Besides the issue of adjustment to body size, the discrepancies between the results of the two studies can be explained by the fact that Gaillard et al. did not assess muscle mass in the year before or at the time of kidney engraftment, as we did in our study. Early complications specific to KT may have influenced both mortality and early muscle mass loss and thus be confounding factors. The fact that CER depends not only on muscle mass but also on protein intake could also be a cause of discrepancy.³ The authors made adjustments based on urinary urea excretion. However, the assessment of protein intake from 24-h urinary urea excretion may be inaccurate because of urine collection errors. But overall, the excellent correlations and agreement between CER and the product of CSMA by height that we found suggest that the impact of protein intakes on CER is not highly significant, at least in healthy subjects.

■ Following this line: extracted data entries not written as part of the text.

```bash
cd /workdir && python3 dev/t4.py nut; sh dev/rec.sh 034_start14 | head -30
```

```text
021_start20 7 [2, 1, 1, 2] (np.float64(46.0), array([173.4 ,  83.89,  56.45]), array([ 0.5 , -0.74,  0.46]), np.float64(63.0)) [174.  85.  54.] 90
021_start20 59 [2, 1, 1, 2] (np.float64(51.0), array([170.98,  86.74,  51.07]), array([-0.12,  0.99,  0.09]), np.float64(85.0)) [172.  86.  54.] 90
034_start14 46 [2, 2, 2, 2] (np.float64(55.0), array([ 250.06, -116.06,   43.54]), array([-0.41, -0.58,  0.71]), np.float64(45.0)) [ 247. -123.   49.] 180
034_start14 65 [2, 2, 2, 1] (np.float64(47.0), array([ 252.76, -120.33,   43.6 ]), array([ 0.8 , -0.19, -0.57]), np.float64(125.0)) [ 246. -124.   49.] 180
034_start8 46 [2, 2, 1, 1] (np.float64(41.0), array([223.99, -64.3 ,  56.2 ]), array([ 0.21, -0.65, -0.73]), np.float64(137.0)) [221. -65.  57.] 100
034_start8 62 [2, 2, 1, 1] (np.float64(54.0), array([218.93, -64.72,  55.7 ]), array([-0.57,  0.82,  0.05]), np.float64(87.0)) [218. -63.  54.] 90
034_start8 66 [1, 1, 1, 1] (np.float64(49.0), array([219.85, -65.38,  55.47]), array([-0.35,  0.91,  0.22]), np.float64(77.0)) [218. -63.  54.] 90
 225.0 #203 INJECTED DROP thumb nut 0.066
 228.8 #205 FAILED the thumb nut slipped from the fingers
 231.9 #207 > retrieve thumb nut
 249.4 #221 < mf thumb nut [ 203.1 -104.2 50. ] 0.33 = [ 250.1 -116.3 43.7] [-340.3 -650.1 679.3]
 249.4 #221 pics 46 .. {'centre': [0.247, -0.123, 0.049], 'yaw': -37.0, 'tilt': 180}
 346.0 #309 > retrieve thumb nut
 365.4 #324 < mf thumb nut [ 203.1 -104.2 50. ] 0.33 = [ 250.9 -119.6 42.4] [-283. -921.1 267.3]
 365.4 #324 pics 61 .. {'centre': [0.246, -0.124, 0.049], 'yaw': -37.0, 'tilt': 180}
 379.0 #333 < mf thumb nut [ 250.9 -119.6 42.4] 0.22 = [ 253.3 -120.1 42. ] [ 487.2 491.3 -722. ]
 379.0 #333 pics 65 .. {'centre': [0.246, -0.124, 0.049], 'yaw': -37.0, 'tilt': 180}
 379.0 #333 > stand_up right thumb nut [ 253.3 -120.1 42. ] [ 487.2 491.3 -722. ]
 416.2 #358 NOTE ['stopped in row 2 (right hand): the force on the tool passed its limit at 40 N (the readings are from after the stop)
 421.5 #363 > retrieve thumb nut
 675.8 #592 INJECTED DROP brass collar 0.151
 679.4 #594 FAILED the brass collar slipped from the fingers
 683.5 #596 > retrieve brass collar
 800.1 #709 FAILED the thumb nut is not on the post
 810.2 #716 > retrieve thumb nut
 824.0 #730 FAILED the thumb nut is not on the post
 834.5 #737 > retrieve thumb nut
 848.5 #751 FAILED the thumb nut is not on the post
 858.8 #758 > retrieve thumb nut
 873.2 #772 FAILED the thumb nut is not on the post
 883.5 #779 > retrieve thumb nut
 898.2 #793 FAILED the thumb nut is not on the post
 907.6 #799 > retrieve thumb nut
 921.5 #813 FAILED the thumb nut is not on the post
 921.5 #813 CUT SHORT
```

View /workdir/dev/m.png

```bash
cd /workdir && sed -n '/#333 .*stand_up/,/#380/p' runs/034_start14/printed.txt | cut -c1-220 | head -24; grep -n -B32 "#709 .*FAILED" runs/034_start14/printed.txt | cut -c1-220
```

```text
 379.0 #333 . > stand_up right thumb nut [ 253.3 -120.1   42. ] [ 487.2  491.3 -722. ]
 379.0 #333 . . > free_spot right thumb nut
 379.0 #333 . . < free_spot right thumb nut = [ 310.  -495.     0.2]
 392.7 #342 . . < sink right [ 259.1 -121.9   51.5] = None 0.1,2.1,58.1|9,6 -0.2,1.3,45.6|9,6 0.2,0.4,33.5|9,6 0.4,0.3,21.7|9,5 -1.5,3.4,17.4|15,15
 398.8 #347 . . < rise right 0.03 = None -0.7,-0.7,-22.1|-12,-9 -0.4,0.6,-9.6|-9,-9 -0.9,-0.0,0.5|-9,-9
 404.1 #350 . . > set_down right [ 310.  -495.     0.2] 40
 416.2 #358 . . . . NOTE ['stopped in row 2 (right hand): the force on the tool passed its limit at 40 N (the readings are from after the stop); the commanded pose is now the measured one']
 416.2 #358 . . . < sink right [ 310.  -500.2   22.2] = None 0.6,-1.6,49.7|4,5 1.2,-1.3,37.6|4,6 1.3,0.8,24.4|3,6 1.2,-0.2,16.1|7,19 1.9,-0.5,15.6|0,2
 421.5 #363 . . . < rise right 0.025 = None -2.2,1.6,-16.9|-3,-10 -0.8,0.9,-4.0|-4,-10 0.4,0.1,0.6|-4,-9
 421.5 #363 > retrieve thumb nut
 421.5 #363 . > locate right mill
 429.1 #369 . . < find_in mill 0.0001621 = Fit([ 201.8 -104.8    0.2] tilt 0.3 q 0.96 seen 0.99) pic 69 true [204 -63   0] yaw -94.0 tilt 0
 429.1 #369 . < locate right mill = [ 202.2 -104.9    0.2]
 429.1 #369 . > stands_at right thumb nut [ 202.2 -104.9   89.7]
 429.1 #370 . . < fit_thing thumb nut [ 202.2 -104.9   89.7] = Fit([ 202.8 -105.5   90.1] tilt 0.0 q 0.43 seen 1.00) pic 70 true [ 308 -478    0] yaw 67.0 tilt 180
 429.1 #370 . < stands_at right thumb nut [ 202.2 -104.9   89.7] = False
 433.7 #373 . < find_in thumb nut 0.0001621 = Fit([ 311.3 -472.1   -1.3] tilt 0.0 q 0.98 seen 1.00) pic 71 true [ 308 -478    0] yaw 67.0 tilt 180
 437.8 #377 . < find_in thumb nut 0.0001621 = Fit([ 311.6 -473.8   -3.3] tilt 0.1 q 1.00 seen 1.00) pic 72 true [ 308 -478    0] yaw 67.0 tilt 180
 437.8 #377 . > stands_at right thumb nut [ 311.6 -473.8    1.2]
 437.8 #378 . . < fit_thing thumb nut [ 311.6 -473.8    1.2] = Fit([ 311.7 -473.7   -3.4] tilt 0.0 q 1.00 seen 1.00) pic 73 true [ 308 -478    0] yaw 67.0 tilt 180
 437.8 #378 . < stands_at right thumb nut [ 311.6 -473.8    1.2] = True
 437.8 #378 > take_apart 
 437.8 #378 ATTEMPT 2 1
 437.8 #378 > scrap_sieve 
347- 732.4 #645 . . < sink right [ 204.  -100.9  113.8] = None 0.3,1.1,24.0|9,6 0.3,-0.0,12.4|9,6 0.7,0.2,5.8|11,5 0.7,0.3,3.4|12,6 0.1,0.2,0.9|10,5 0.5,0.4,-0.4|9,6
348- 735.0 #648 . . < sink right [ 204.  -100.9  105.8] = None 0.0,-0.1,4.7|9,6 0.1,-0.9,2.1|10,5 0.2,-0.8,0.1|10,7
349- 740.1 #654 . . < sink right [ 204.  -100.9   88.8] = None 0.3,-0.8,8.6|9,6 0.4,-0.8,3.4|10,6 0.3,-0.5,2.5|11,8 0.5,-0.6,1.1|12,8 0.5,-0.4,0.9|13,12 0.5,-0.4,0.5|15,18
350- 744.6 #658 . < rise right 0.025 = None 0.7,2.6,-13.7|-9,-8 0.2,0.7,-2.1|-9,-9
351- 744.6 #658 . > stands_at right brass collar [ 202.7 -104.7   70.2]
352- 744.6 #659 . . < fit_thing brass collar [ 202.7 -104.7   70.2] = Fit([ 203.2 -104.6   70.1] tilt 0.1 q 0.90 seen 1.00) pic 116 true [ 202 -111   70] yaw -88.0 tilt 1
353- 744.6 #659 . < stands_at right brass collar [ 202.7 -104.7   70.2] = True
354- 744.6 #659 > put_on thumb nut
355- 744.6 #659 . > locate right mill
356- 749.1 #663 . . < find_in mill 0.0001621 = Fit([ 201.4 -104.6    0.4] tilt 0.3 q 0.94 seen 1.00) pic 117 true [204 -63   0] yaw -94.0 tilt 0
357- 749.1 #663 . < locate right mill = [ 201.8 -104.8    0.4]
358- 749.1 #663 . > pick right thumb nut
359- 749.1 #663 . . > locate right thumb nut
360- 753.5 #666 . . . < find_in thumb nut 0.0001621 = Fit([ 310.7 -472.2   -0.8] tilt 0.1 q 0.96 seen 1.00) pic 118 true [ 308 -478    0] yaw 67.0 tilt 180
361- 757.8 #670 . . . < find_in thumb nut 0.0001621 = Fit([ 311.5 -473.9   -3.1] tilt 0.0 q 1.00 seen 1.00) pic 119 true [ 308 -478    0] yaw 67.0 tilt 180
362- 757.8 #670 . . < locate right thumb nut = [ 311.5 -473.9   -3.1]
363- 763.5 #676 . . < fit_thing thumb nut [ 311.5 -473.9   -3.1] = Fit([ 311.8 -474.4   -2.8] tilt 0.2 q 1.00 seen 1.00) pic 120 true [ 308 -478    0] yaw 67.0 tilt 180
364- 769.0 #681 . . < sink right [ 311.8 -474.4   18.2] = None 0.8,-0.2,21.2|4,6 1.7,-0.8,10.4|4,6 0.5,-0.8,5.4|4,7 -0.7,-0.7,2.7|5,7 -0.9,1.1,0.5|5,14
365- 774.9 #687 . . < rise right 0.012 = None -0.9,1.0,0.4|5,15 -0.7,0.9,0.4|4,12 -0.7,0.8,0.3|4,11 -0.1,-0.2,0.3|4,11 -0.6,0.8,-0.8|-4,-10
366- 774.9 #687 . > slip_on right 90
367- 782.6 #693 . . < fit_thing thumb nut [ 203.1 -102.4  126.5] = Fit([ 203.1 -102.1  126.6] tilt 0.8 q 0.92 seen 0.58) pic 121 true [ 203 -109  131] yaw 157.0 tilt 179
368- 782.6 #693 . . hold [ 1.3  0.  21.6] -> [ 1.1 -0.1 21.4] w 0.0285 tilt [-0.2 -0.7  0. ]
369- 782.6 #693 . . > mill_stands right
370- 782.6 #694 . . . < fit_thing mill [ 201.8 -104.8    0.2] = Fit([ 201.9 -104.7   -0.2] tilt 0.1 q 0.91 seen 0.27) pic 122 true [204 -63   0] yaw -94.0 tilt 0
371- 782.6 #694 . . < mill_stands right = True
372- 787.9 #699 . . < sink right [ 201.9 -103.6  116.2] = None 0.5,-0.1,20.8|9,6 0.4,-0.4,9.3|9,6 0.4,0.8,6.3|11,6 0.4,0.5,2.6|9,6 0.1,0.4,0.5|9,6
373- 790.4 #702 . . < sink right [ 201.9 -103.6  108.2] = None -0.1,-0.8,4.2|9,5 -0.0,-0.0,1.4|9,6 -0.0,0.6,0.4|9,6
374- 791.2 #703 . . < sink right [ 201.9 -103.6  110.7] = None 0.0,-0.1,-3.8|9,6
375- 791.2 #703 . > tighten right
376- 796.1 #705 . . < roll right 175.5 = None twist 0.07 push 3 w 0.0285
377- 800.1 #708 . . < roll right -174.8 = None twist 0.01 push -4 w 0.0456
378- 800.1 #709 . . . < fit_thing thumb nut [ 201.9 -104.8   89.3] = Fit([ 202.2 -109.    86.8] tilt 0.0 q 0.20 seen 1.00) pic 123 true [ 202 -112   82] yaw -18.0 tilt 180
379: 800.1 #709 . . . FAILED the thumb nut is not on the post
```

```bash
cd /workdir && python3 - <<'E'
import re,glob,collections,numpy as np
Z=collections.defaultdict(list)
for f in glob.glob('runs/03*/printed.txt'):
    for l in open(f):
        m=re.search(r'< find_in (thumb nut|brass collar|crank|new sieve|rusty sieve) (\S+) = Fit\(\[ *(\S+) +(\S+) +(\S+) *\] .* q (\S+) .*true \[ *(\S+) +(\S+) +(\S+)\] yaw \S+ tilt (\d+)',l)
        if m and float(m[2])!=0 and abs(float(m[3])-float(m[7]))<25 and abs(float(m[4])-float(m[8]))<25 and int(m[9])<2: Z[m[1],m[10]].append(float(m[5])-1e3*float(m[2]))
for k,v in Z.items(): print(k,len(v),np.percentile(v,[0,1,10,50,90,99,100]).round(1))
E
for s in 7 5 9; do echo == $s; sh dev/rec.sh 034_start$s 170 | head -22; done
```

We would also emphasize that CT-scan provides data on muscle quality (myosteatosis) and on other body composition data (visceral and subcutaneous fat masses). CT scan can be performed in patients on dialysis, whether or not they are registered on a transplant waiting list. Moreover, segmentation of CT scans for body composition analysis has become easier, more accurate and more reproducible with current and future software solutions.^{4, 5} Conversely, CER measured by repeated timed urine collections is a time and human resources-consuming procedure, and to our knowledge, there is no data assessing its inter-observer and intra-observer reproducibility. The main disadvantage of CT scan is the exposure to radiation, limiting its use mostly to patients having CT scan in the care setting. On the contrary, CER measurement has the advantage of being repeatable without worrying about radiation.

In conclusion, CER measurement and the CT-scan segmentation-based method for estimating skeletal muscle mass each have advantages and disadvantages. Both methods seem to be efficient for estimating total muscle mass, as we found an almost perfect agreement between CER and the product of MCSA by height. However, the concordance and agreement between SMI (adjusted to body size) and CER (not adjusted) were poorer. We fully endorse the European consensus guidelines on the definition and diagnosis of sarcopenia, which advocate adjusting both whole-body skeletal muscle mass and appendicular skeletal muscle mass to body size.⁶ These guidelines covered muscle mass assessment methods using bioelectrical impedance analysis, dual-energy X-ray absorptiometry, CT-scan and MRI. Similarly, we advocate that adjustment of CER to height squared or body surface area be required in clinical practice and for clinical research when the goal is to identify patients with low muscle mass.

All of the authors of this manuscript have no conflicts of interest to disclose.